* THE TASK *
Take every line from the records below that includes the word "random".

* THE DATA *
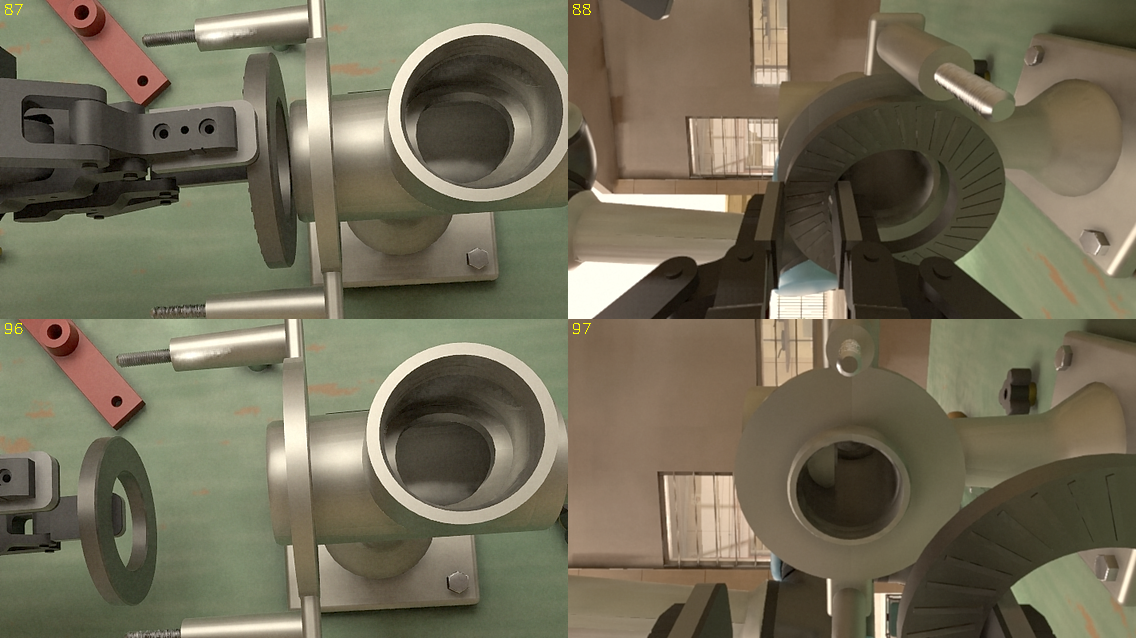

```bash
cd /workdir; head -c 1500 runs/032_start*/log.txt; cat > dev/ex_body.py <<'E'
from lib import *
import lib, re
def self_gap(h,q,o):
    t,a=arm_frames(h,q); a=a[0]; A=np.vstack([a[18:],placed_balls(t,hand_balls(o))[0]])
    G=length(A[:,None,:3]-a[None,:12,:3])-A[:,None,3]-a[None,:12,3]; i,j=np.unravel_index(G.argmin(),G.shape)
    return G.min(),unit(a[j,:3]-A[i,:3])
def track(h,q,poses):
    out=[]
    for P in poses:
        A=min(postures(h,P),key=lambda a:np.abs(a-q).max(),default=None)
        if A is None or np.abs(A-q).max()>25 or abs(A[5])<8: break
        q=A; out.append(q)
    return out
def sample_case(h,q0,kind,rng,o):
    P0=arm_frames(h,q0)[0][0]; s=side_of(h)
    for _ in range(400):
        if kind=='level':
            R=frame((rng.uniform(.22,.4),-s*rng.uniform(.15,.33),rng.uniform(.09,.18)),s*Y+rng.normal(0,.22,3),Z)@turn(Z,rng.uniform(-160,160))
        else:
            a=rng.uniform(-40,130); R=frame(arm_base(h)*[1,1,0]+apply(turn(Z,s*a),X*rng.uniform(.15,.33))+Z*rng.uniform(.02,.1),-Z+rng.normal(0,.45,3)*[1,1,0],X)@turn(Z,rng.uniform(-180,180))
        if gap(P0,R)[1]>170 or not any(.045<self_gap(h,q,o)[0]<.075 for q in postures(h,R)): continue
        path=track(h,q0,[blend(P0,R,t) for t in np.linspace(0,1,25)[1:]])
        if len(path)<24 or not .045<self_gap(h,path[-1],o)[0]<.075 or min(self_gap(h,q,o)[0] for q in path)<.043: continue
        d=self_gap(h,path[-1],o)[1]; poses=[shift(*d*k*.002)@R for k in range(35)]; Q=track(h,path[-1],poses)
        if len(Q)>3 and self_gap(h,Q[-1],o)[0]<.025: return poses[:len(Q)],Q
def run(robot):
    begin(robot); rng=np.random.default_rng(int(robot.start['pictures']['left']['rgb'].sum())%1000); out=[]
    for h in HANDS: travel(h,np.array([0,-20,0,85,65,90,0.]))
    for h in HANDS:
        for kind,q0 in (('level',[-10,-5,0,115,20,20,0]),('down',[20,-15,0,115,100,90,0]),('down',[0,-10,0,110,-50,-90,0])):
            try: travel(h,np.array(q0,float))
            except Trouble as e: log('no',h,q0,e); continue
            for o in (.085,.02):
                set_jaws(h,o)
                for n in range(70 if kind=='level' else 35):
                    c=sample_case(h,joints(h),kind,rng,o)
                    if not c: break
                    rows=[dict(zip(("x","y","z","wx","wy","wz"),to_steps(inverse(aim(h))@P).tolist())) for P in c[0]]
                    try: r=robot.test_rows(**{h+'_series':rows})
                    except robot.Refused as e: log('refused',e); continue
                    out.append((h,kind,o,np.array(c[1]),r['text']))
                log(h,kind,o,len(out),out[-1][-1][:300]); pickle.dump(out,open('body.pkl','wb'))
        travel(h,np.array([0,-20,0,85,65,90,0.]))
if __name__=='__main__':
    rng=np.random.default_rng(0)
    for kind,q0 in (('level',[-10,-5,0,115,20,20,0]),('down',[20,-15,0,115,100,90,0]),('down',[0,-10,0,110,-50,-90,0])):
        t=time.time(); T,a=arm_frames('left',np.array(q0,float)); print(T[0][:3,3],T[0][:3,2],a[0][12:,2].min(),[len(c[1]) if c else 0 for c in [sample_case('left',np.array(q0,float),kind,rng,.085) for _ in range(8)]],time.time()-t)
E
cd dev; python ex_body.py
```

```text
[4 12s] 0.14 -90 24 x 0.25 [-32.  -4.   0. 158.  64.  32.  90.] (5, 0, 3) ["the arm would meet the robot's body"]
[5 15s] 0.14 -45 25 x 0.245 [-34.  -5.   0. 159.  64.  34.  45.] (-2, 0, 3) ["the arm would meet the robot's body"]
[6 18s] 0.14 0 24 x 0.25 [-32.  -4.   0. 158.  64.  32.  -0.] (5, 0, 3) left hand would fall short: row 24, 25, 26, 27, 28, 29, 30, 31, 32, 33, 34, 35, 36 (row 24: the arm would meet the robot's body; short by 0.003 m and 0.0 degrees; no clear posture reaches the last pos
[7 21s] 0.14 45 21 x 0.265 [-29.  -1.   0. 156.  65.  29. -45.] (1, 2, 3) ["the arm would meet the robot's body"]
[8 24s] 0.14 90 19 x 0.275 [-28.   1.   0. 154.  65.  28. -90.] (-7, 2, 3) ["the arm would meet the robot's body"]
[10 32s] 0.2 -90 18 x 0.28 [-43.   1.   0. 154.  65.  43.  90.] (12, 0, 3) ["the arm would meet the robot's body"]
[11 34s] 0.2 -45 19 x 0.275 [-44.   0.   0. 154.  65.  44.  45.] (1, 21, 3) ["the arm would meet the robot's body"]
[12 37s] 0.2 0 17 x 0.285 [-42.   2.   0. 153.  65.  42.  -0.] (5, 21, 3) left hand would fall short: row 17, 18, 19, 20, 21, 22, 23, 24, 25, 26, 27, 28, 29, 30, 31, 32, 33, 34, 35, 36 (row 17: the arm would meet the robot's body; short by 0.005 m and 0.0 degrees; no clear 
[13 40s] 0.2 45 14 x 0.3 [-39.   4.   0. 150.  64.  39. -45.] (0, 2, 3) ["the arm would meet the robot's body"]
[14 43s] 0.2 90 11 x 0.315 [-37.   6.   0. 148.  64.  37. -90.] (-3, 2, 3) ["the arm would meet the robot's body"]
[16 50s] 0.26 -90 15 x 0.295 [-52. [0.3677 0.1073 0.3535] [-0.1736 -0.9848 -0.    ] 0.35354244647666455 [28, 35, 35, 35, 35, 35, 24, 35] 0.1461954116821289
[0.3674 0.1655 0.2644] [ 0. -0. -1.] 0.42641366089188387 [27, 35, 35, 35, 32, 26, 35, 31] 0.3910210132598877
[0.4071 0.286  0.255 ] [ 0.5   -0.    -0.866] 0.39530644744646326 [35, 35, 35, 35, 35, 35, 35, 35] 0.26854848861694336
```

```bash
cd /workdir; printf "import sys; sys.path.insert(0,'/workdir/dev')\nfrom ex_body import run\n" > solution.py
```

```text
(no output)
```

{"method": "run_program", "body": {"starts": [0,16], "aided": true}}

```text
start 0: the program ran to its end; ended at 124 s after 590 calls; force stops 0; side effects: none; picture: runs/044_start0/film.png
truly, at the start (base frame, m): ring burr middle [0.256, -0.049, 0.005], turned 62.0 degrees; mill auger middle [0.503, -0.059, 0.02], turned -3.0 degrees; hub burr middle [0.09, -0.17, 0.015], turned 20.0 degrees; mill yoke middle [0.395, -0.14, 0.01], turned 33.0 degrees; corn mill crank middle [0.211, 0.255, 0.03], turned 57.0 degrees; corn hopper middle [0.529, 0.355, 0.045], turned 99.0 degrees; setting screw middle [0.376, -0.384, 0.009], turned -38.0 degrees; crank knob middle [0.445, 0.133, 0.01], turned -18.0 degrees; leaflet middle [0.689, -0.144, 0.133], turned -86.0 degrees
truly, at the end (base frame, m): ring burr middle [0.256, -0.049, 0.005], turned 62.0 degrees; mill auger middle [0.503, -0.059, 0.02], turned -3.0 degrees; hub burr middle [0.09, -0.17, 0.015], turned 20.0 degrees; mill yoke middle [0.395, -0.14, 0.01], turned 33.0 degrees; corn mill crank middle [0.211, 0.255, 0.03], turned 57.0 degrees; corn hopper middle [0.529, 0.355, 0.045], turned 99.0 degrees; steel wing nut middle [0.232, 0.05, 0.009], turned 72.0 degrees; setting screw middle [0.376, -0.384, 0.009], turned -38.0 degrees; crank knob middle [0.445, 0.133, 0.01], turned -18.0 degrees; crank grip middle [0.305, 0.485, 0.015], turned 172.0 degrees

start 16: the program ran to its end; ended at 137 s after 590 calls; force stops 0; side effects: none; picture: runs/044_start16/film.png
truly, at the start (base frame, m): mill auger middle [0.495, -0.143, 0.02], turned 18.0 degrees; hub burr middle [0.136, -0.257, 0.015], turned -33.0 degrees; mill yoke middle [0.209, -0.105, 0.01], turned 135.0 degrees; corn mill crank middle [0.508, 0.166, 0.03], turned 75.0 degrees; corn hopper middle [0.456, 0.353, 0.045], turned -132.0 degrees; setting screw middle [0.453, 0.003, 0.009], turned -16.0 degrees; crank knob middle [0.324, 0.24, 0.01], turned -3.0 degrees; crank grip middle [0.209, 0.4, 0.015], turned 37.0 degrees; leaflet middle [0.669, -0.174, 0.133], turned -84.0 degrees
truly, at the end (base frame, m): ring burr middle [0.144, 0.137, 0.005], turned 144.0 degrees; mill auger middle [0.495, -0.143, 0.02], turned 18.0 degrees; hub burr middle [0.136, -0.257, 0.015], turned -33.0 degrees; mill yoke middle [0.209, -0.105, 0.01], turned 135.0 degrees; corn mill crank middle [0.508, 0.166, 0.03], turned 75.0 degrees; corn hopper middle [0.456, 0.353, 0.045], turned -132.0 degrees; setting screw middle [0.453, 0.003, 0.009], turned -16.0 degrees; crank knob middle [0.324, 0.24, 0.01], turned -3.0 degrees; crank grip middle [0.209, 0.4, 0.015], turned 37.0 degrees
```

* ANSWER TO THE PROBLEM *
    begin(robot); rng=np.random.default_rng(int(robot.start['pictures']['left']['rgb'].sum())%1000); out=[]
    rng=np.random.default_rng(0)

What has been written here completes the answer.